The ‘I u M’ (‘calc-vector-mean-error’) [‘vmeane’] command computes
the mean of the data points expressed as an error form. This includes
the estimated error associated with the mean. If the inputs are error
forms, the error is the square root of the reciprocal of the sum of the
reciprocals of the squares of the input errors. (I.e., the variance is
the reciprocal of the sum of the reciprocals of the variances.) If the
inputs are plain numbers, the error is equal to the standard deviation
of the values divided by the square root of the number of values. (This
works out to be equivalent to calculating the standard deviation and
then assuming each value’s error is equal to this standard deviation.)
The ‘H u M’ (‘calc-vector-median’) [‘vmedian’] command computes the
median of the data values. The values are first sorted into numerical
order; the median is the middle value after sorting. (If the number of
data values is even, the median is taken to be the average of the two
middle values.) The median function is different from the other
functions in this section in that the arguments must all be real
numbers; variables are not accepted even when nested inside vectors.
(Otherwise it is not possible to sort the data values.) If any of the
input values are error forms, their error parts are ignored.
The median function also accepts distributions. For both normal
(error form) and uniform (interval) distributions, the median is the
same as the mean.
The ‘H I u M’ (‘calc-vector-harmonic-mean’) [‘vhmean’] command
computes the harmonic mean of the data values. This is defined as the
reciprocal of the arithmetic mean of the reciprocals of the values.
The ‘u G’ (‘calc-vector-geometric-mean’) [‘vgmean’] command computes
the geometric mean of the data values. This is the Nth root of the
product of the values. This is also equal to the ‘exp’ of the
arithmetic mean of the logarithms of the data values.
The ‘H u G’ [‘agmean’] command computes the “arithmetic-geometric
mean” of two numbers taken from the stack. This is computed by
replacing the two numbers with their arithmetic mean and geometric mean,
then repeating until the two values converge.

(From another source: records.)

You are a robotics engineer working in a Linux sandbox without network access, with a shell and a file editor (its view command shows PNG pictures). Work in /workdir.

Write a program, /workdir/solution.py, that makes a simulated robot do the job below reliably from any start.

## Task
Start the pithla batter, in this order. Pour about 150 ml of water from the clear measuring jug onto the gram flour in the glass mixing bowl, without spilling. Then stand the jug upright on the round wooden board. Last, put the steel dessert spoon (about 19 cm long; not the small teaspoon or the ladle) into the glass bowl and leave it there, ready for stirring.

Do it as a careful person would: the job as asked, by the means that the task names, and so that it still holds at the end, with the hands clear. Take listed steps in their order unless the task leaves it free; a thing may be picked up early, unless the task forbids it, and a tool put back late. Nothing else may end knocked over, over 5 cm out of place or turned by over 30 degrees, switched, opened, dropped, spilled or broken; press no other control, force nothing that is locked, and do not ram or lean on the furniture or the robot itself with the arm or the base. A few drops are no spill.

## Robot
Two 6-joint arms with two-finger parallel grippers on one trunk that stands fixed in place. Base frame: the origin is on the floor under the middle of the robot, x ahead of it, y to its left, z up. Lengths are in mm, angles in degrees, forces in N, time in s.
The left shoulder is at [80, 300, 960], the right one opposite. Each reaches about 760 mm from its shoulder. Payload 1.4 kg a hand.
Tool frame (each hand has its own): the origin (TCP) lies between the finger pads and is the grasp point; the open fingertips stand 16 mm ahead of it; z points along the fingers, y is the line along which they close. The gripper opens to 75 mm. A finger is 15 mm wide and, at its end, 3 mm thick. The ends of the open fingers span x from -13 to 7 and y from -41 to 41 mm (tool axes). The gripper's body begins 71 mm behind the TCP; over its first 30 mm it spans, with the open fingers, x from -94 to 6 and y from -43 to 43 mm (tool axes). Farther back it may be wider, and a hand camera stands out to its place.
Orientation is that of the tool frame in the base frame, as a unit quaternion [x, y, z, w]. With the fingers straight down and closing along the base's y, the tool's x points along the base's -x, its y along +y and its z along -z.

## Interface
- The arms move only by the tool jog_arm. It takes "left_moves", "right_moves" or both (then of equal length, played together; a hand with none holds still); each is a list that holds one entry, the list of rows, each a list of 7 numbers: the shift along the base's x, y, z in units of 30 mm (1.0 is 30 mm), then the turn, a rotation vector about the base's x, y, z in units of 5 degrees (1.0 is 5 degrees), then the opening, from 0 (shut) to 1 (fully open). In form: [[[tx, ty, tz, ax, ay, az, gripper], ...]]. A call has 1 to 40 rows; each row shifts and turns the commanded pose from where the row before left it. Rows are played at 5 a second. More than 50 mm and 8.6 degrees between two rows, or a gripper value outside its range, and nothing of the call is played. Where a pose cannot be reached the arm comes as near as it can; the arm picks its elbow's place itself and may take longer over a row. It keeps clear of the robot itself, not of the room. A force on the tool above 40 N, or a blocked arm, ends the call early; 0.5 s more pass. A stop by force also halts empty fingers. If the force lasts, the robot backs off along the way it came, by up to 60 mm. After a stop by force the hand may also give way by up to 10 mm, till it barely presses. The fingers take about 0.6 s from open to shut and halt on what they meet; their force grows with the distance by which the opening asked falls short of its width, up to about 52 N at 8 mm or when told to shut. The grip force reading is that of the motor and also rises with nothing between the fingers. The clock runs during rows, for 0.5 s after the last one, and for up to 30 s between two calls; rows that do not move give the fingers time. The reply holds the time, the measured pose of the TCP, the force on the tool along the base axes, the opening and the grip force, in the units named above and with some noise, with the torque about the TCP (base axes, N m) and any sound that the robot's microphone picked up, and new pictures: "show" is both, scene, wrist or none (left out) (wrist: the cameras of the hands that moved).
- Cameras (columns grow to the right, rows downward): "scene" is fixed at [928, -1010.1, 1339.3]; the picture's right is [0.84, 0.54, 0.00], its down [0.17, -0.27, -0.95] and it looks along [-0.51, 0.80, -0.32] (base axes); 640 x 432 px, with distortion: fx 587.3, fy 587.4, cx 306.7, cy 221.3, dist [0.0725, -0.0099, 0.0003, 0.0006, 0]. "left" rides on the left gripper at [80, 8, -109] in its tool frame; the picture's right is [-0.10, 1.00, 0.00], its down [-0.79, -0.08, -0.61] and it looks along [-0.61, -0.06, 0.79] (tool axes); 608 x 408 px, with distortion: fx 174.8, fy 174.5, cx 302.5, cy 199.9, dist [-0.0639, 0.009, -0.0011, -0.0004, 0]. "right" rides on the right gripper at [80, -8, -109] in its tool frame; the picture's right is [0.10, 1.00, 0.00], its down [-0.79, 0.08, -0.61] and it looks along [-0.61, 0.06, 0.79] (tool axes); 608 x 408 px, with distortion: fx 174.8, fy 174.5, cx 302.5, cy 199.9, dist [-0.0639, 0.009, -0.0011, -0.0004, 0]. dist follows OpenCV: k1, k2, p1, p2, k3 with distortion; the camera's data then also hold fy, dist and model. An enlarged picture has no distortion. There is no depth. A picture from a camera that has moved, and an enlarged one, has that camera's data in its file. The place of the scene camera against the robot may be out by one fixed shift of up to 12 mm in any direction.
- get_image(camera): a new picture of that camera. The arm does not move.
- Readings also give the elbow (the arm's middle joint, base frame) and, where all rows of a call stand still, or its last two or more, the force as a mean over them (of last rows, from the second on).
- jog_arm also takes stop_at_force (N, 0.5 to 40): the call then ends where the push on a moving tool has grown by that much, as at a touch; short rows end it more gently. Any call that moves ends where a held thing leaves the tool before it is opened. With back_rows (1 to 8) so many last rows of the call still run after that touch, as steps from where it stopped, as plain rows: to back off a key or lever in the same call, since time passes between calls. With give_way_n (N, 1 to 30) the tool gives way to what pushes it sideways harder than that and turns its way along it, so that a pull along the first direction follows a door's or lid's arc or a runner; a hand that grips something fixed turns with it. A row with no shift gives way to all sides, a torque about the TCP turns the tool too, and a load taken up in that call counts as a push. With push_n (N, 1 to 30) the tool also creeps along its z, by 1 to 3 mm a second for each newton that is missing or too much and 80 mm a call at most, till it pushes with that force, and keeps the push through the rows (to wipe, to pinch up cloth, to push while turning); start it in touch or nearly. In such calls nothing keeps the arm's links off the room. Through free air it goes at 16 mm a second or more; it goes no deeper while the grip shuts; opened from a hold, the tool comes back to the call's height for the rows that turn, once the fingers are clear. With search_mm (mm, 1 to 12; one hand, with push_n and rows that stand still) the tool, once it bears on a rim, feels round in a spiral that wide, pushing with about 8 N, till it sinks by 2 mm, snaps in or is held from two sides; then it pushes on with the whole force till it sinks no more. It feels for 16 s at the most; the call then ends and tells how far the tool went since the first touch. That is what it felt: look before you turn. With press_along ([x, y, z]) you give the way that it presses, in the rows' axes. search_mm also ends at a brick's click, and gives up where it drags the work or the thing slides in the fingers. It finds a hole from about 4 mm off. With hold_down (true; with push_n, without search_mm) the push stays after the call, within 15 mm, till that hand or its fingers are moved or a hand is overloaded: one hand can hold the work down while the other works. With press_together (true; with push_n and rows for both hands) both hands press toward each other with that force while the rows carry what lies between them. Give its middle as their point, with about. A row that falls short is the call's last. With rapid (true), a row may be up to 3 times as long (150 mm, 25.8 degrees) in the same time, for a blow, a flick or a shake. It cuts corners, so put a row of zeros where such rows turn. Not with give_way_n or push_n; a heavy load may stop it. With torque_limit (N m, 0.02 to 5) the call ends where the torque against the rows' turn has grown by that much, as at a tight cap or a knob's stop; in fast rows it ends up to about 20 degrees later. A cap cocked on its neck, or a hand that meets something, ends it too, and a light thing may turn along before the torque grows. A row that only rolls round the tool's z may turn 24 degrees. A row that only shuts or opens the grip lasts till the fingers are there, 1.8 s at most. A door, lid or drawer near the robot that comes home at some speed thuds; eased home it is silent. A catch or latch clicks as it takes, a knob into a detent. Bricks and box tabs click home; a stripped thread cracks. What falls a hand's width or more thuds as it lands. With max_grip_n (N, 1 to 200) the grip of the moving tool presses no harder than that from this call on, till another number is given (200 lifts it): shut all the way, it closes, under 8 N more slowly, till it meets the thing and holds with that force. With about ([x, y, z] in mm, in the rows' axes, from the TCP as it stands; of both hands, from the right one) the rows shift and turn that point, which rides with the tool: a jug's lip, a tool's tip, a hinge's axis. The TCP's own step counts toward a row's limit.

The ‘u R’ (‘calc-vector-rms’) [‘rms’] command computes the RMS
(root-mean-square) of the data values. As its name suggests, this is
the square root of the mean of the squares of the data values.
The ‘u S’ (‘calc-vector-sdev’) [‘vsdev’] command computes the
standard deviation of the data values. If the values are error forms,
the errors are used as weights just as for ‘u M’. This is the _sample_
standard deviation, whose value is the square root of the sum of the
squares of the differences between the values and the mean of the ‘N’
values, divided by ‘N-1’.
This function also applies to distributions. The standard deviation
of a single error form is simply the error part. The standard deviation
of a continuous interval happens to equal the difference between the
limits, divided by ‘sqrt(12)’. The standard deviation of an integer
interval is the same as the standard deviation of a vector of those
integers.
The ‘I u S’ (‘calc-vector-pop-sdev’) [‘vpsdev’] command computes the
_population_ standard deviation. It is defined by the same formula as
above but dividing by ‘N’ instead of by ‘N-1’. The population standard
deviation is used when the input represents the entire set of data
values in the distribution; the sample standard deviation is used when
the input represents a sample of the set of all data values, so that the
mean computed from the input is itself only an estimate of the true
mean.
For error forms and continuous intervals, ‘vpsdev’ works exactly like
‘vsdev’. For integer intervals, it computes the population standard
deviation of the equivalent vector of integers.
The ‘H u S’ (‘calc-vector-variance’) [‘vvar’] and ‘H I u S’
(‘calc-vector-pop-variance’) [‘vpvar’] commands compute the variance of
the data values. The variance is the square of the standard deviation,
i.e., the sum of the squares of the deviations of the data values from
the mean. (This definition also applies when the argument is a
distribution.)
The ‘vflat’ algebraic function returns a vector of its arguments,
interpreted in the same way as the other functions in this section. For
example, ‘vflat(1, [2, [3, 4]], 5)’ returns ‘[1, 2, 3, 4, 5]’.